Со своего места на половине винтовой лестницы Джону показалось, что он их тоже слышит, но потом он решил, что звук наверняка принадлежал тяжелой пушке, которую катили в темноте по трясине Лошадиной Ярмарки снаружи. Задумавшись о том, что сказал Кромвель, Джон обнаружил, что вспоминает единственную строчку из «Духовной войны» Джона Баньяна, запавшую в память: «Душа! Здесь сам очаг войны». И это правда, с какой стороны ни посмотри. Нортгемптон, при всей своей малоизвестности, стал местом рождения необъяснимого множества конфликтов и местом кульминации для еще большего множества. Крестовые походы, крестьянское восстание, Война Роз и Гражданская война – все начались или окончились здесь. Если же понимать слово «Душа» в прямом его значении, то есть как душу человеческую, то и она источник воинственности, будь это свирепая протестантская истовость Кромвеля или религия, которую исповедовал взрывающийся мученик с высших этажей Мэйорхолд.

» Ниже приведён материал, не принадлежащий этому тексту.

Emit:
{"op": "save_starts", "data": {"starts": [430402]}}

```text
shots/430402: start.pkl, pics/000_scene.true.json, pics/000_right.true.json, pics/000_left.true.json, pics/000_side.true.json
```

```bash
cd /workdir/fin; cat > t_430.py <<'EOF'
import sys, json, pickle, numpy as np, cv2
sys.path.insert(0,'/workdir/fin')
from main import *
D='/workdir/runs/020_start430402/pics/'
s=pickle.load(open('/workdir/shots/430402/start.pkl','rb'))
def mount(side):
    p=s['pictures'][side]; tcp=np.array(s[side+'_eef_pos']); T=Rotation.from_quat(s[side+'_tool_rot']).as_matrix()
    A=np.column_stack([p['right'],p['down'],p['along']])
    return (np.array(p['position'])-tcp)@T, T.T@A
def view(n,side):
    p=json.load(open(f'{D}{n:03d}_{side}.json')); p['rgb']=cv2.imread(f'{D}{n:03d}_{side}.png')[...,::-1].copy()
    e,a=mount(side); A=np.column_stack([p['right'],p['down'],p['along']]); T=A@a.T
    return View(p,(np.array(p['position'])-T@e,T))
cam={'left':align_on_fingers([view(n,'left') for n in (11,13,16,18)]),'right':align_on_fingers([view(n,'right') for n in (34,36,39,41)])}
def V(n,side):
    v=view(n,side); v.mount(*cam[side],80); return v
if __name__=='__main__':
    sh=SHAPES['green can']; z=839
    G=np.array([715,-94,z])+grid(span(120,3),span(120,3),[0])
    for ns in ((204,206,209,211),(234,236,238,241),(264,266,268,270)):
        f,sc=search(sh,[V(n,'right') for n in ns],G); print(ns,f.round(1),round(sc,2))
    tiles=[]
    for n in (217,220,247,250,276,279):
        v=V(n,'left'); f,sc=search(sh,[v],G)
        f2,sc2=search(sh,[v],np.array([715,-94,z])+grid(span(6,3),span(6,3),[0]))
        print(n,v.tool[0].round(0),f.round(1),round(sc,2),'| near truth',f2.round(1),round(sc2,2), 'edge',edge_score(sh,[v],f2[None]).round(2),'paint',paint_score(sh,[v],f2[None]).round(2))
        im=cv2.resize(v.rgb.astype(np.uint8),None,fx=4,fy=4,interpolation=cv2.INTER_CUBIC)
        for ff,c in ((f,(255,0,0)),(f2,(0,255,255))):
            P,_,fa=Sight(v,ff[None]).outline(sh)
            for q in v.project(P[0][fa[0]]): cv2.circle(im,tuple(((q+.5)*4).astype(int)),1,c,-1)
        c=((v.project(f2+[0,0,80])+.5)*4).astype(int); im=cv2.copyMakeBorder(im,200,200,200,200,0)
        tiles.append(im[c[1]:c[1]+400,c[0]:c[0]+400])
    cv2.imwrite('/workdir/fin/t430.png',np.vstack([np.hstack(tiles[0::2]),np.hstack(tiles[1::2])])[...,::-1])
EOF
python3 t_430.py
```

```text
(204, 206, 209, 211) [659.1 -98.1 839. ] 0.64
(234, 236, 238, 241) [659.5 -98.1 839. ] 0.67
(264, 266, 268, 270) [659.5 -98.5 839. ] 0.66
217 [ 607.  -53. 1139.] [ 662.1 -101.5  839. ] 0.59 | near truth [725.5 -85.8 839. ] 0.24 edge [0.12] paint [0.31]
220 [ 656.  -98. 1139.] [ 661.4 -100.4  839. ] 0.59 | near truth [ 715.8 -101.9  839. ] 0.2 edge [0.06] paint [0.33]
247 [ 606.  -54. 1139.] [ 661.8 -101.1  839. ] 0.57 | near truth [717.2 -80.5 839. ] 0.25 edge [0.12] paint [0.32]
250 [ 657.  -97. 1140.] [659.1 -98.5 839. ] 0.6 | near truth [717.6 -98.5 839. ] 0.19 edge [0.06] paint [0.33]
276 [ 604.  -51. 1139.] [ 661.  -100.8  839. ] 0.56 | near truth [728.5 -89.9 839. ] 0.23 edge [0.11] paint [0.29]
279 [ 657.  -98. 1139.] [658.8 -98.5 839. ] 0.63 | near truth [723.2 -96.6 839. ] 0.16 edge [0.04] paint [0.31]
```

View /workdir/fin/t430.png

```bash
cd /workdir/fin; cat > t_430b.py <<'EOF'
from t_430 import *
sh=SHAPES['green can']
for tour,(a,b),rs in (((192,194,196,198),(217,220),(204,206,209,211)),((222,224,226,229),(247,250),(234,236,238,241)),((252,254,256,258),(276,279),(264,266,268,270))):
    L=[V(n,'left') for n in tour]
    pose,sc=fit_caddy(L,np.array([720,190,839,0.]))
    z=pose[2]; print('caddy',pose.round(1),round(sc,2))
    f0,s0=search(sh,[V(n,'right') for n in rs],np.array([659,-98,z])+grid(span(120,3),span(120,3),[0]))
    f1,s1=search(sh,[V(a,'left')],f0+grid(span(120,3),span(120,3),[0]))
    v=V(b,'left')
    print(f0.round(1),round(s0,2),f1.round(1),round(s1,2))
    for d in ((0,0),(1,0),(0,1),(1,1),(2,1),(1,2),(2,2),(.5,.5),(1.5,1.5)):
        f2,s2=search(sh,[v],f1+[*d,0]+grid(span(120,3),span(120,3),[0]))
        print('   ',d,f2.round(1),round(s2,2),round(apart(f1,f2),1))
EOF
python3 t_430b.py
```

Душа – здесь сам очаг войны, и не поспоришь. Это послание сквозило за каждым форсированным маршем и поворотом кругом в зябком верхнем зале на улице Колледжа, когда Джон состоял в Бригаде мальчиков.

Из-за памятной цитаты он подумал и о другом Джоне – Джоне Баньяне, и задался вопросом, что поделывал в эту знаменательную ночь семнадцатилетний будущий автор. Ему, юному круглоголовому солдату, наверняка достался первый караул в гарнизоне Ньюпорт-Пагнелла, где Баньян служил в 1645 году. Возможно, он раскуривал трубку на посту и взирал на обильно высыпавшие звезды, пытаясь прочесть в них послание, что Христос скоро вернется и низвергнет короля Карла и ему подобных, а затем провозгласит в сердце земли английской новый Иерусалим. Создаст страну избранных святых, в числе которых себя видели и Джон Баньян, и человек в озаренном свечами чертоге.